В психоневрологическом отделении мне предложили госпитализацию, но я отказался – работа в это время не позволяла. И мне прописали какие-то уколы – какие, уже забыл.
После первой же инъекции, сделанной мне медсестрой в процедурном кабинете, я почувствовал заметное облегчение, и к машине ушел, разогнувшись.
Еще два последующих сеанса позволили практически забыть, что у меня есть пояснично-крестцовый остеохондроз, и я уже хотел было отказаться от оставшихся инъекций. Но врач настоятельно рекомендовала мне пройти весь курс лечения, иначе, сказала она, рецидив не заставит себя долго ждать. И тогда уже придется улечься на больничную койку основательно. Пришлось внять ее совету.
На следующий, четвертый день моего лечения все было как обычно: я приехал к психоневрологическому отделению нашей райбольницы, прошел в процедурный кабинет.
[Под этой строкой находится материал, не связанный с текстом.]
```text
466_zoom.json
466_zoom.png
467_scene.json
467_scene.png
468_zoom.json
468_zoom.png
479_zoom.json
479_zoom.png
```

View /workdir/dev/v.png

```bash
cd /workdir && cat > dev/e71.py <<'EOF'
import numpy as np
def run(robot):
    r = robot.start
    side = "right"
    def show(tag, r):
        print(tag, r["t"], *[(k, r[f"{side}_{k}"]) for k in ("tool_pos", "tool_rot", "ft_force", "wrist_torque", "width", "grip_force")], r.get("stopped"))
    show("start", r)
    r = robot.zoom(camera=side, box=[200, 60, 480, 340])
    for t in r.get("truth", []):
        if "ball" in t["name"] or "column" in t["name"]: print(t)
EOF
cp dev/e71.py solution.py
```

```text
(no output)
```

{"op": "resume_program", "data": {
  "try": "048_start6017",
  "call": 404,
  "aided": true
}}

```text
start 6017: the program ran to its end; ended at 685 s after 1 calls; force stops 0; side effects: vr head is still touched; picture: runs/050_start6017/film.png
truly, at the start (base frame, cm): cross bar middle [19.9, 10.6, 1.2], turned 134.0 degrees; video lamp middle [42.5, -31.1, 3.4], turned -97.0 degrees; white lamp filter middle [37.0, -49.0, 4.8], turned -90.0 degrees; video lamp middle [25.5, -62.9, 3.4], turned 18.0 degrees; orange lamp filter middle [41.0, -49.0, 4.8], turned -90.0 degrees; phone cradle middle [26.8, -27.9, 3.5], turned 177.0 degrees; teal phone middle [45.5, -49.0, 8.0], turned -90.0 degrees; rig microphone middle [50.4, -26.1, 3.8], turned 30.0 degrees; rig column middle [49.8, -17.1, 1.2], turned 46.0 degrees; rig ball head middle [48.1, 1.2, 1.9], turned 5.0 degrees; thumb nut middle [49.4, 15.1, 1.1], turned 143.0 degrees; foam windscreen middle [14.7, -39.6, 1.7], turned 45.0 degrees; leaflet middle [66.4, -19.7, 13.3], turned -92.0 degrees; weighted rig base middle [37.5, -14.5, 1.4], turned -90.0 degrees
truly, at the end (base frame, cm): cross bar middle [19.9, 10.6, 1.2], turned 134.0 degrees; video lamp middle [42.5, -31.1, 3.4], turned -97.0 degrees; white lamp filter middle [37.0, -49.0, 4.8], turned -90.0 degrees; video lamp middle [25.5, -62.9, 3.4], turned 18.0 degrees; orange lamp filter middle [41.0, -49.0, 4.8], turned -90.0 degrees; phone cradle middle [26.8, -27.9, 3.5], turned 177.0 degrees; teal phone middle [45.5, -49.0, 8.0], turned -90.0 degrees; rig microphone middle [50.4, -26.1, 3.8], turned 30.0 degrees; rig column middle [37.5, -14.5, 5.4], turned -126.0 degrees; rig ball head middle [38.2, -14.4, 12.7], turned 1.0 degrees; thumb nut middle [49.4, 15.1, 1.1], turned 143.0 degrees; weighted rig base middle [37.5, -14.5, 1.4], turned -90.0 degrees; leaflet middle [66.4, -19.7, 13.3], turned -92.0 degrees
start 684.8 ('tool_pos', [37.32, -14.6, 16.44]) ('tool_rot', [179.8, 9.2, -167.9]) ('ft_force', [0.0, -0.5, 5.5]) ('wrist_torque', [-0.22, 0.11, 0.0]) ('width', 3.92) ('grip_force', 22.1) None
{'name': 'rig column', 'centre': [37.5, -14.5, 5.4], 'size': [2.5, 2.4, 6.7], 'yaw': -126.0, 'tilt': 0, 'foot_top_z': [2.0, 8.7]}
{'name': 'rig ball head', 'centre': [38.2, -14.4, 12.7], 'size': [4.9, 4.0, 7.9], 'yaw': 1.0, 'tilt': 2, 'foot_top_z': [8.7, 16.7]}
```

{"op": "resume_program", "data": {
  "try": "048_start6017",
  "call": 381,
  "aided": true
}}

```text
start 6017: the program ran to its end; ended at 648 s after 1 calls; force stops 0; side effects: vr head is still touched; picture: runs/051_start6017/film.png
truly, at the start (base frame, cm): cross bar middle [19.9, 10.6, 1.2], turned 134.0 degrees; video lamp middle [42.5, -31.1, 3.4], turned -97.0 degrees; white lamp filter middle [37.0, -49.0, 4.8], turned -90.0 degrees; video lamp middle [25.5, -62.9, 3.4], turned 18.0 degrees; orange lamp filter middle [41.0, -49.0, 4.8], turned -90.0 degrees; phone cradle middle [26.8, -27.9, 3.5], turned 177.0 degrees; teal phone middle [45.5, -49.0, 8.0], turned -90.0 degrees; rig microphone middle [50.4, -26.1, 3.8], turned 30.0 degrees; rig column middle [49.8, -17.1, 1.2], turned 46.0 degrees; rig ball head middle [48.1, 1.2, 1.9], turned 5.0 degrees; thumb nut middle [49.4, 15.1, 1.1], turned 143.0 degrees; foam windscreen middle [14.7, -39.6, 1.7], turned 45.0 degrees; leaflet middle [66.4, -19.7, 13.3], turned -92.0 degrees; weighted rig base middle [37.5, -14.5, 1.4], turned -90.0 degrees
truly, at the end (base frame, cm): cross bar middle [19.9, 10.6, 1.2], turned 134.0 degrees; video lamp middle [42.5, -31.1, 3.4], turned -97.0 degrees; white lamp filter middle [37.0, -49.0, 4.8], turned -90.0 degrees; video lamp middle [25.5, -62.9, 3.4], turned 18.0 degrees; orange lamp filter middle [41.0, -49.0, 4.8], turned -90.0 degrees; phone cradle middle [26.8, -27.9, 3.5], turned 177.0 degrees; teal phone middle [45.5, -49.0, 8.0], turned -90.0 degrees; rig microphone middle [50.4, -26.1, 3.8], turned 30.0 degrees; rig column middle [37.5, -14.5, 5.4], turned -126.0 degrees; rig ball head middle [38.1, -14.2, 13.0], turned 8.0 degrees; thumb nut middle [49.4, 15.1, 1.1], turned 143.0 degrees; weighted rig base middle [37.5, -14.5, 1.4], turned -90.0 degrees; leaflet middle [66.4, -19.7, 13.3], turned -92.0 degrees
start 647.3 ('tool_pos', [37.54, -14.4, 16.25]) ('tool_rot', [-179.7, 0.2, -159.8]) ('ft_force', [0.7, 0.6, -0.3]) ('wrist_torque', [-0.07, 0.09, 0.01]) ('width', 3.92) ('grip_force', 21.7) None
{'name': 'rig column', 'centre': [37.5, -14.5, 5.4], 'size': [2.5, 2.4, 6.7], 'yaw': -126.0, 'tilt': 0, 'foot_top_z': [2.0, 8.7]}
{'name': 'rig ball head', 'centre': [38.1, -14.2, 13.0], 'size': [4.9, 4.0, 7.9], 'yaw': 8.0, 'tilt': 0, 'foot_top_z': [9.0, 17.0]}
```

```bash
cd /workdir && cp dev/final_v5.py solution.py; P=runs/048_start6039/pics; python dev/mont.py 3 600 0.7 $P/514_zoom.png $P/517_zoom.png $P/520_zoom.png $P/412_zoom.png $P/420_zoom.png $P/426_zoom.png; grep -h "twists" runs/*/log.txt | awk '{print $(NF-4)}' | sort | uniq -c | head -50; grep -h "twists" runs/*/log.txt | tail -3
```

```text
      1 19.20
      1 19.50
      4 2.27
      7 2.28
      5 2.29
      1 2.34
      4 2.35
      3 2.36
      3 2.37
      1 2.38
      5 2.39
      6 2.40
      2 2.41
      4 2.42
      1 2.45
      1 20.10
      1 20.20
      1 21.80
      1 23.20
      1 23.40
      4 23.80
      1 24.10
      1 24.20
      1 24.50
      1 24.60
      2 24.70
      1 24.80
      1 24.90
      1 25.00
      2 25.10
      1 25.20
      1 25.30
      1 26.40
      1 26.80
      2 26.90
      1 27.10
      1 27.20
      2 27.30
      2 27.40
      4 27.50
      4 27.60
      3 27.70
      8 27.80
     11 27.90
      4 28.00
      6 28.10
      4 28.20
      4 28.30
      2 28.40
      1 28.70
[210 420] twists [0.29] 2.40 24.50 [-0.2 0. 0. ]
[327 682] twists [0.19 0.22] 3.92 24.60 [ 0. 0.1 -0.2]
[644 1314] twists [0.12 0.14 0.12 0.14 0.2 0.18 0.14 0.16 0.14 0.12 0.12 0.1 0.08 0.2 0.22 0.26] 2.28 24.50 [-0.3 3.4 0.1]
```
Медсестра, обычно всегда очень общительная, приветливая женщина средних лет, имела в этот день вид лицо глубоко погруженного в себя человека. Я особого внимания этому не придал и стал готовиться к уколу: снял джемпер, расстегнул брючный ремень...
Медсестра же в это время открыла застекленный шкафчик для лекарств, на дверце которого красными буквами было написано «Смотри, что берешь!», и зашуршала там, захрустела отламываемыми колпачками ампул (мне за один заход сразу делали два укола), набрала первый шприц, повернулась ко мне.
Я тоже повернулся к ней, но не лицом. Медсестра отработанным движением, шлепком вогнала мне иглу в ягодицу. Укола я почти не почувствовал, теперь осталось лишь дождаться, когда медсестра загонит само лекарство – инъекция должна была делаться медленно. Вот тогда и приходила боль, впрочем, достаточно терпимая.
Прошло несколько секунд, и тут я почувствовал, что со мной что-то происходит: все поплыло перед глазами, завертелось, на какое-то мгновение я окунулся во мглу... И вдруг как будто-то кто-то неожиданно включил в темной комнате яркий, ослепительный свет, как от электросварки. Но глазам от него почему-то не было больно.